July 3, 2017 TO: Accounting/Treasurers Committee
Advertising Compliance Advisory Committee
ICI Global Regulated Funds Committee
Investment Advisers Committee
SEC Rules Committee
Small Funds Committee RE: ICI Comment Letter on CFA Institute's GIPS Consultation Paper; Comments Due by July 10

 

The CFA Institute issued a consultation paper on GIPS® titled GIPS 20/20 (the “consultation paper”) in May.[1] 

Comments on ICI’s draft comment letter (attached) are due by July 10, close of business (please send them to me at matt.thornton@ici.org).  Comments on the consultation paper are due to the CFA Institute by July 16. 

Summary of the Consultation Paper

The consultation paper contemplates a restructuring of GIPS, with “the relationship between the party presenting performance (i.e., the investment manager or asset owner) and the receiver of the information (i.e., prospective client, prospective pooled fund investor, or oversight board) [being] the defining criterion regarding how performance should be presented.”  With respect to pooled funds generally, the paper emphasizes the importance of fund performance (rather than composite performance).  Further, “firms managing any type of pooled fund would be required to present to prospective investors in those funds a pooled fund report that would include only the pooled fund’s information.”  The paper proposes that investment management firms be required to provide the pooled fund report to existing investors on an annual basis, or alternatively, make an offer to do so.  In describing these proposed items, the consultation paper is not very specific, and it is unclear what the intended relationship would be between regulated funds’ extensive existing legal and regulatory requirements and the fund performance reports that the paper contemplates.

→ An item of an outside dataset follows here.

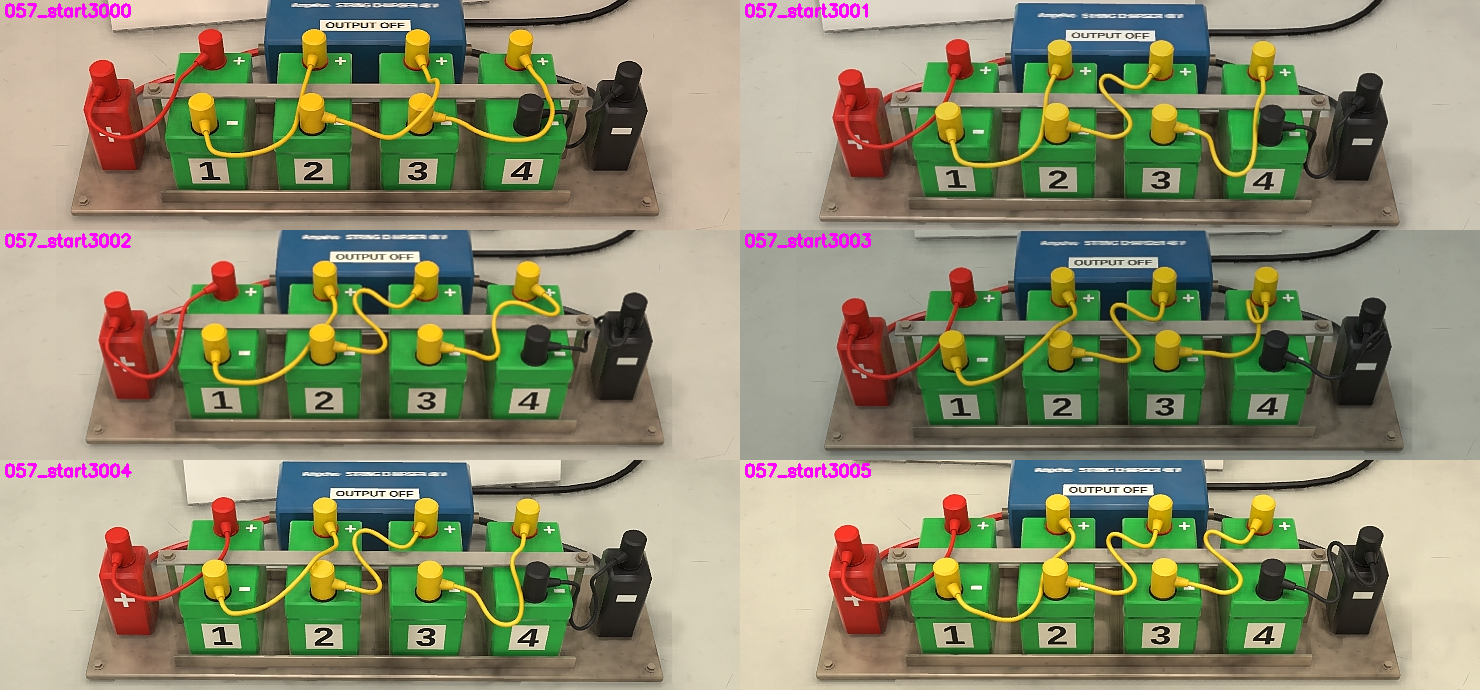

Summary of ICI’s Draft Comment Letter

In the attached draft comment letter, ICI explains that regulated funds (“funds”) currently are subject to robust performance reporting requirements, and the CFA Institute should exclude them from the scope of this project.  If the CFA Institute wishes to move forward with fund-specific performance reporting standards, we recommend that it must appropriately tailor them with existing requirements in mind.  At a minimum, it must distinguish between those funds for which new standards are neither necessary nor appropriate, and those pooled funds for which they may be.  To accomplish this, we recommend excluding from new standards any fund for which a firm (e.g., an adviser subject to GIPS) certifies that the fund is currently subject to ongoing legal or regulatory performance reporting requirements.

 

Matthew Thornton
Assistant General Counsel

 

Attachment

endnotes

[1] Available at www.gipsstandards.org/standards/Documents/Guidance/gips_2020_consultation_paper.pdf.   See Institute Memorandum No. 30755, dated June 22, 2017, for additional background.